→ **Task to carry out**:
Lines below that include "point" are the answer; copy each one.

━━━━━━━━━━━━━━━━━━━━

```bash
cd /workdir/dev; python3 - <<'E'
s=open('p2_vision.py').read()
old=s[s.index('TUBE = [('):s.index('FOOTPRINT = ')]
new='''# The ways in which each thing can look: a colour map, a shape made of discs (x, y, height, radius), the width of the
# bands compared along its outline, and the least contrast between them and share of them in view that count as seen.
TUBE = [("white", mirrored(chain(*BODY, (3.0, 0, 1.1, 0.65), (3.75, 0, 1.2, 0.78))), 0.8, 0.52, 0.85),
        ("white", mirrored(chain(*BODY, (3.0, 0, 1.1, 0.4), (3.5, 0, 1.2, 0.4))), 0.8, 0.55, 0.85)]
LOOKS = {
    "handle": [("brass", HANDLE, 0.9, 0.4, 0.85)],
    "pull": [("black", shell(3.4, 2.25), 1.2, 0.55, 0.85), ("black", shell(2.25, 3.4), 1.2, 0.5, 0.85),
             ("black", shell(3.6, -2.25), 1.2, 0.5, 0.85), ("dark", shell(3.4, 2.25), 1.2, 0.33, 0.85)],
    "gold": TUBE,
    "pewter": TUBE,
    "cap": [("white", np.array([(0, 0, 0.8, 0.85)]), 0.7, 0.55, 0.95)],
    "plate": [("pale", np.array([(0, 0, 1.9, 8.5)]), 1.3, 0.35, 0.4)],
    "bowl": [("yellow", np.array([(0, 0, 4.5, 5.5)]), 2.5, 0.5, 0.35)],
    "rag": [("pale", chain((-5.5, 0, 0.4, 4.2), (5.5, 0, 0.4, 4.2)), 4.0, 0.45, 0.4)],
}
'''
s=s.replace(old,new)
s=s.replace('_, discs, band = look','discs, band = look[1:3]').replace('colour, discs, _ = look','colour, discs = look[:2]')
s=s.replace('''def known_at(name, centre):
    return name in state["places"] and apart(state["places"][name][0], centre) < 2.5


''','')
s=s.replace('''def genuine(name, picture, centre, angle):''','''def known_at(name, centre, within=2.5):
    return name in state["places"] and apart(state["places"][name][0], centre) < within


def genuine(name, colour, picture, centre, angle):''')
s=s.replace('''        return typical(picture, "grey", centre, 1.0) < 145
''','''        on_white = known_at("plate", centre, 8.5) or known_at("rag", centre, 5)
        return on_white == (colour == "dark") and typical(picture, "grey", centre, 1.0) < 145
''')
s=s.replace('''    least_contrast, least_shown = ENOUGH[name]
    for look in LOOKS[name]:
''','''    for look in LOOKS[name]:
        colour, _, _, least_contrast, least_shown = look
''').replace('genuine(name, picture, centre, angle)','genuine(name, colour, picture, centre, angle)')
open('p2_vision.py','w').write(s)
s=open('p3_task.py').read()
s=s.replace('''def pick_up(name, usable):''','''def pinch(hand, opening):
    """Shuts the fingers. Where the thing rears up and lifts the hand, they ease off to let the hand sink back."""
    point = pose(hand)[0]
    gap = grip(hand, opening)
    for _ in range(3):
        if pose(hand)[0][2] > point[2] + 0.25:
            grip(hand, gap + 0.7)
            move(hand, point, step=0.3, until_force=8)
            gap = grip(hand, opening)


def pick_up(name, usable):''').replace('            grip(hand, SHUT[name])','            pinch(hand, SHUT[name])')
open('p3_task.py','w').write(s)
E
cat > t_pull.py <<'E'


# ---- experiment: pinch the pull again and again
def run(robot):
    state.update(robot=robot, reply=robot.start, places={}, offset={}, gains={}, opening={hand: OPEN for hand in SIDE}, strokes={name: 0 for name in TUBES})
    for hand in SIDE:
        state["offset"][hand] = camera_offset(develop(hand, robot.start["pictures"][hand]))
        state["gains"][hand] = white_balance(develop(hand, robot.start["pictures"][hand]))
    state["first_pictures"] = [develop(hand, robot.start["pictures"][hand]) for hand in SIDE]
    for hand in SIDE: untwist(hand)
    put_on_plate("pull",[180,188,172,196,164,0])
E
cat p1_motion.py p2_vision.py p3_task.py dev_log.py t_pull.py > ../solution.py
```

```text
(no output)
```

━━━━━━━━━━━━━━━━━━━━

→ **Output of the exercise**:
    point = pose(hand)[0]
        if pose(hand)[0][2] > point[2] + 0.25:
            move(hand, point, step=0.3, until_force=8)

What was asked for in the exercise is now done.